You are Unique—Learn About Your Body
If you are experiencing symptoms and want to make dietary or lifestyle changes, I recommend that you get as much information about yourself and your current state as you can. Be that through lab tests or by keeping a “food and feeling” journal for 2 weeks to see how foods affect you. Remember that you are unique and every diet should be tailored to you, regardless of what the “rules” are about a specific diet. Even with Paleo, there are some “gray areas,” as some people can tolerate dairy, such as Ghee, and others cannot. Some people can eat grain-free 3 days a week and see enough of a benefit, while others are like me and cannot have one cheat day or they pay for it for weeks. Find out if you are dealing with food intolerance, sensitivity, or allergy, or if you simply need to limit certain foods and vary your routine. The best way to do most of this is through trial and error.

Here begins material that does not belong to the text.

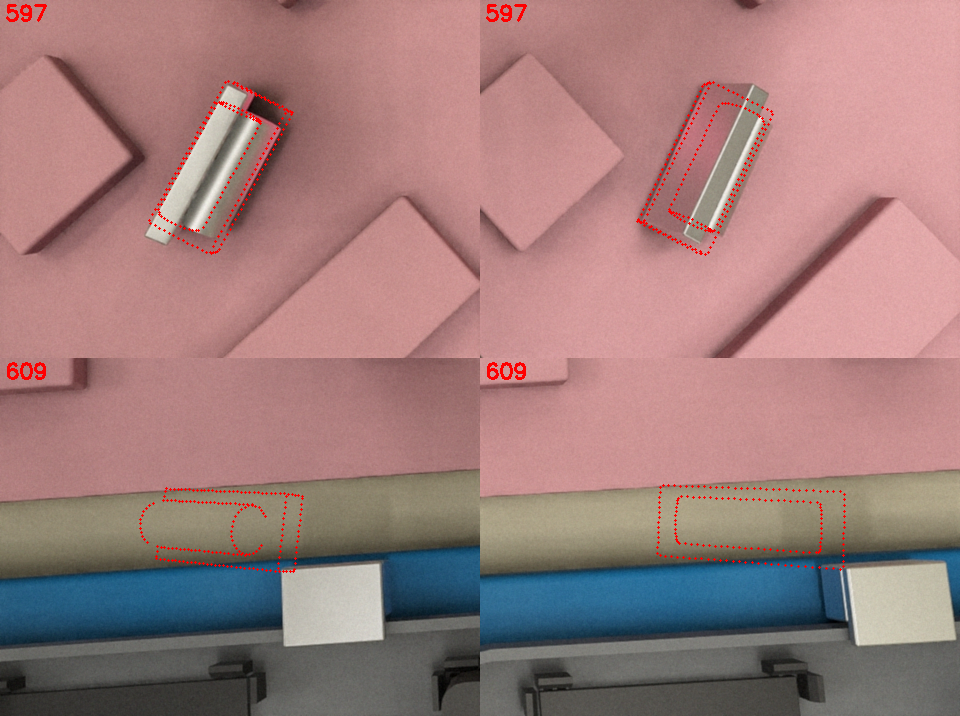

You do not need to go straight to the Paleo diet within a week, or at all potentially. Look realistically at your lifestyle and your present situation. I spent years avoiding dairy, alcohol, caffeine, and sugar and I still transitioned to Paleo over a 2 ½ year period of time. Similar to how I view exercise, you want to focus on consistency more than intensity. Decide what changes you can make that will be sustainable for you long-term and then make a goal to keep checking in with yourself to see how you are doing. What works for me may not work for you and what works for me now, may not work for me in a year, as our bodies and environments are continually changing.